Умер Анджей Вайда
В среду Польша будет хоронить Анджея Вайду, скончавшегося на 91-м году жизни. За 60 лет он снял 41 полнометражный игровой фильм, но, даже если бы снял только "Пепел и алмаз" (1958), бессмертие было бы ему гарантировано.
Баллада о Мачеке Хелмицком, юном рыцаре антикоммунистического террора, бессмысленно убивающем и мучительно погибающем 9 мая 1945 года, стала частью жизни всех, кто ее видел. Они уже никогда не забудут близорукие глаза Збигнева Цыбульского за дымчатыми очками — "свидетельством неразделенной любви к родине" — и полыхающий спирт в стопках — антивечный огонь памяти павших товарищей. Полонез Огинского, плывущий над шабашем мародеров, крадущих чужую славу и победу, и то, как падает в объятия Мачека убитый им старый, одышливый романтик — коммунист Щука, враг в жизни и брат в смерти.

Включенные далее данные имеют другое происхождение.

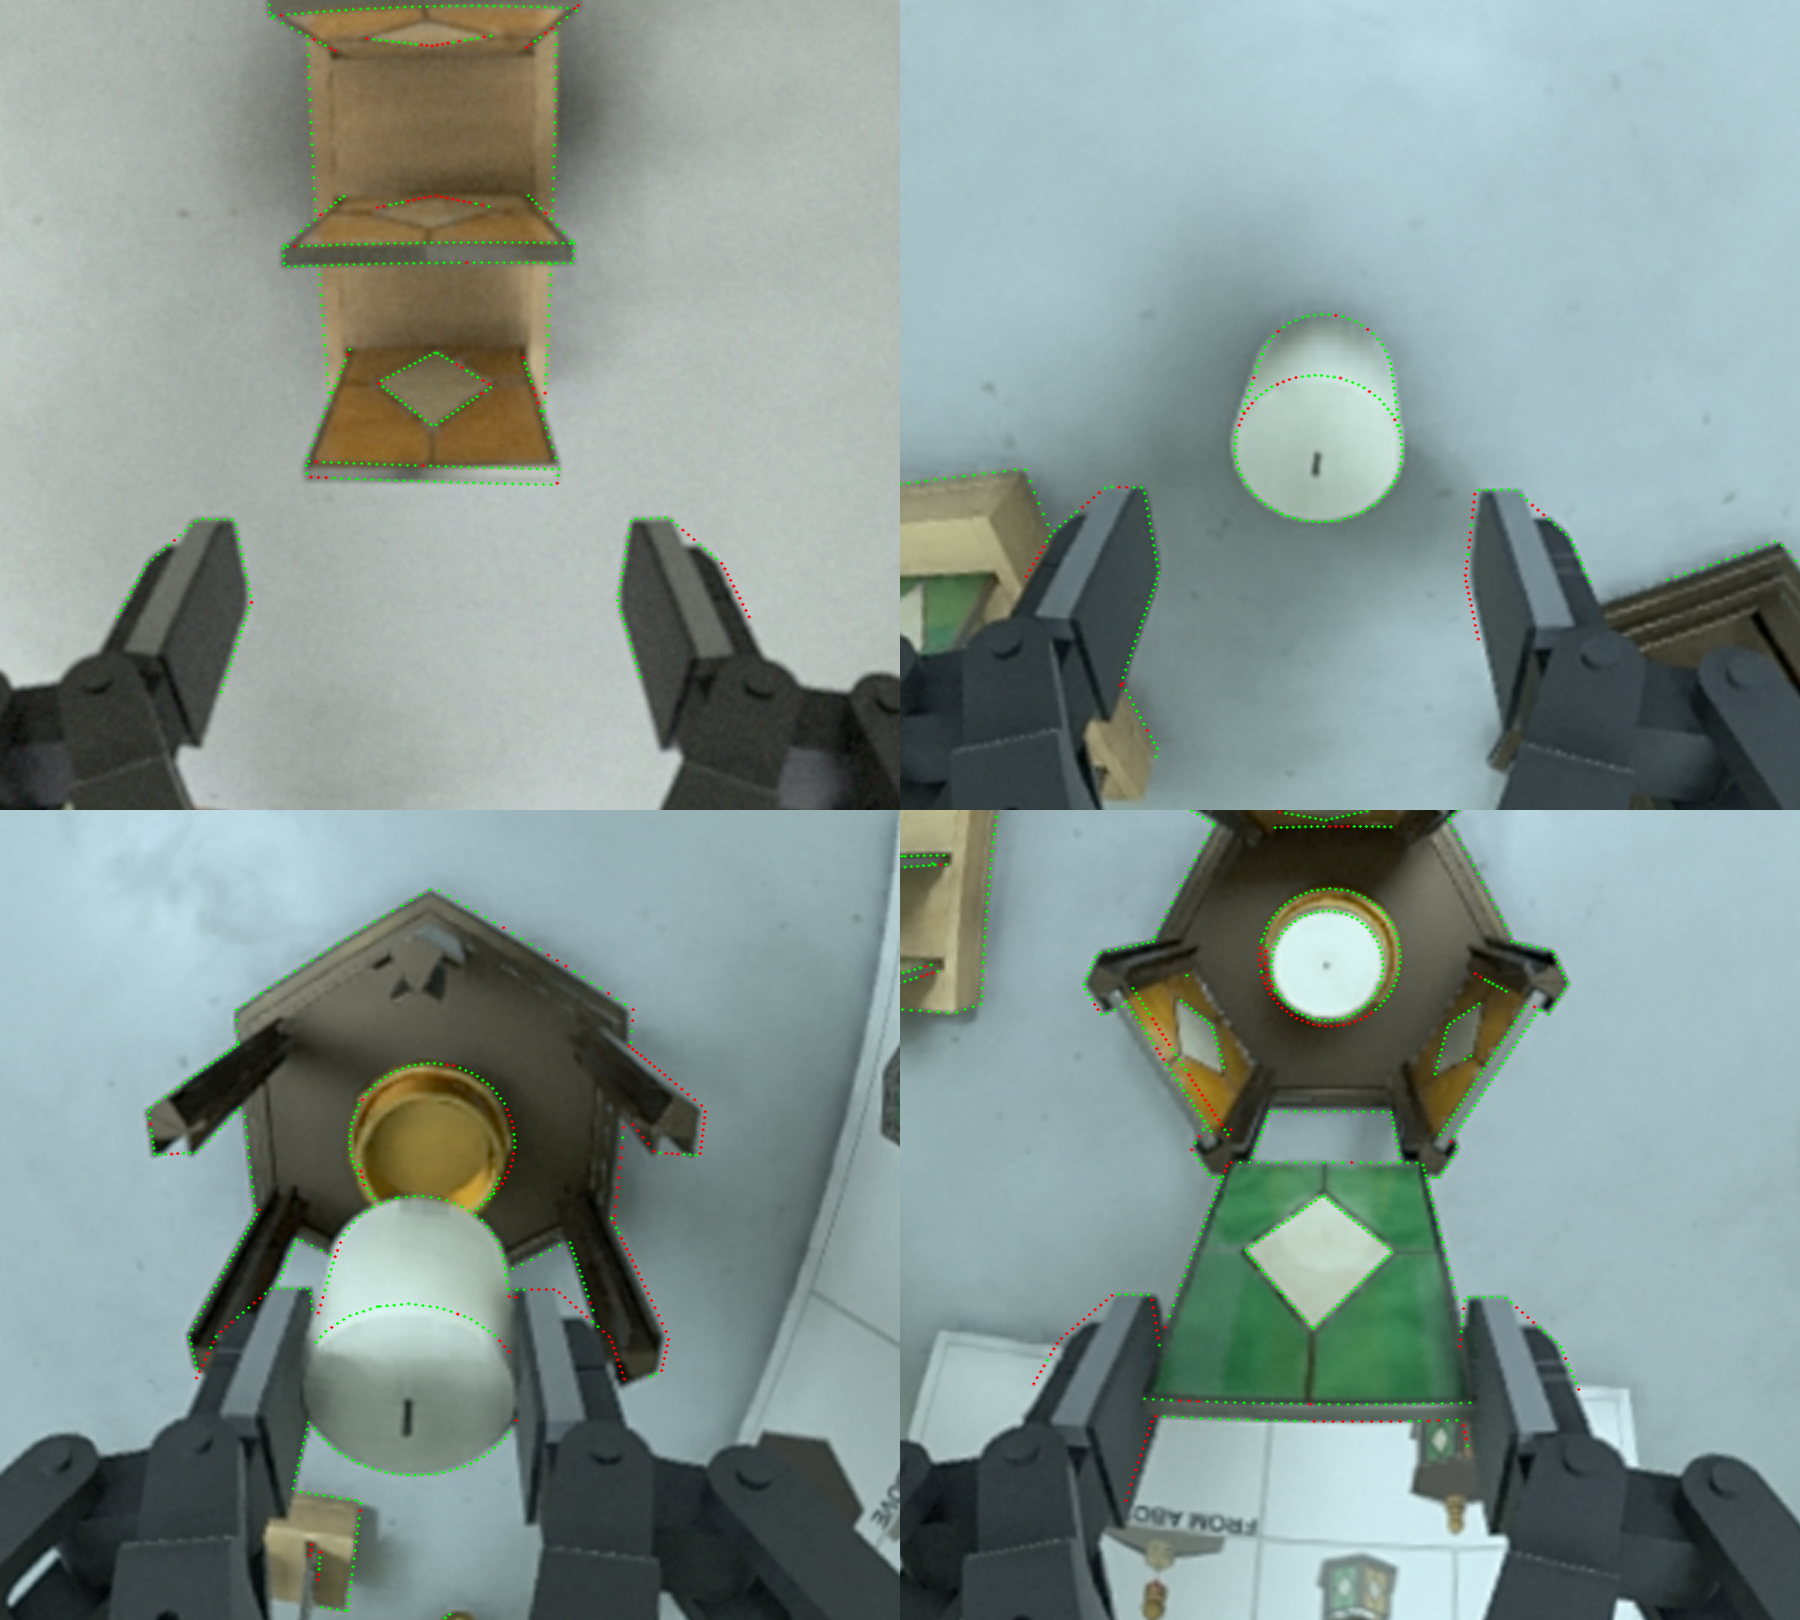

Фильм стал символом "польской школы", обратившейся к событиям оккупации и послевоенной братоубийственной гражданской войны между фракциями Сопротивления. Она поразила мир экзистенциальным трагизмом, притчеобразным сюжетосложением и патетическим символизмом. Но "Пепел и алмаз" невозможно воспринимать в одном польском контексте. Это фильм обо всех проигранных и еще не вспыхнувших, но заведомо обреченных мятежах, выкашивающих поколения юных романтиков, и неважно, какому делу они преданы.
Называть Вайду отцом "польской школы" тоже не совсем корректно: скорее, пионером. "Школа" — не сумма монологов, а трагический хор поколения, чью юность раздавила война: голоса Вайды, Мунка, Кавалеровича, Хаса, Пассендорфера звучали на равных. Но только Вайда вышел за пределы кино, его фильмы стали синонимом польской культуры и катехизисом "национальной идеи". Вайда не летописал историю Польши, а писал с чистого листа.
Точно так же творили национальные мифы — фундамент национальных государств — романтики в начале XIX века. В Польше, расчлененной соседями еще до появления самого понятия "нации", процесс задержался. Вайде и его товарищам выпала роль романтиков, обреченных на агрессивно антиромантическую эпоху. Они пылко любили родину и не питали никаких иллюзий по ее поводу. "Польскую идею", заявленную в "Канале" (1957) и "Пепле и алмазе", Вайда развил в "Летне" (1959), в гениальном "Пепле" (1965) из времен наполеоновских войн и даже в камерных драмах об угасании помещичьего быта. Эта идея — душераздирающее, самоотверженное, театрализованное и бессмысленное самоубийство цвета нации в погоне за миражами величия.
Но грянула "Солидарность", и Вайда сошел с Олимпа, оказался живым человеком, подверженным, вопреки своей философии, соблазну политики. Еще в 1976 году он снял "Человека из мрамора", трагический памфлет о несчастной судьбе рабочего в рабочем государстве. "Человек из железа" (1981), сиюминутный, поспешный, но удивительно искренний гимн гданьским забастовщикам принес Вайде каннское "золото". Когда "Солидарность" победила, Вайда принялся переосмысливать самого себя, корректировать исторические акценты и даже обрядил в легендарную кожанку Мачека персонажа "Перстенька с орлом в короне" (1992). Предпоследний его фильм — "Валенса. Человек из надежды" (2013), почти житие "святого" Валенсы,— говорит больше о режиссере, способном, вопреки возрасту и опыту, влюбиться в своего героя, чем о самом герое. Но по-настоящему он простился со зрителями "Катынью" (2007), фильмом античного пафоса. В Катыни погиб отец Вайды, но режиссер завещал миру видеть в истории не мелодраму, населенную "плохими" и "хорошими" марионетками, а трагедию судьбы, не частной, но национальной.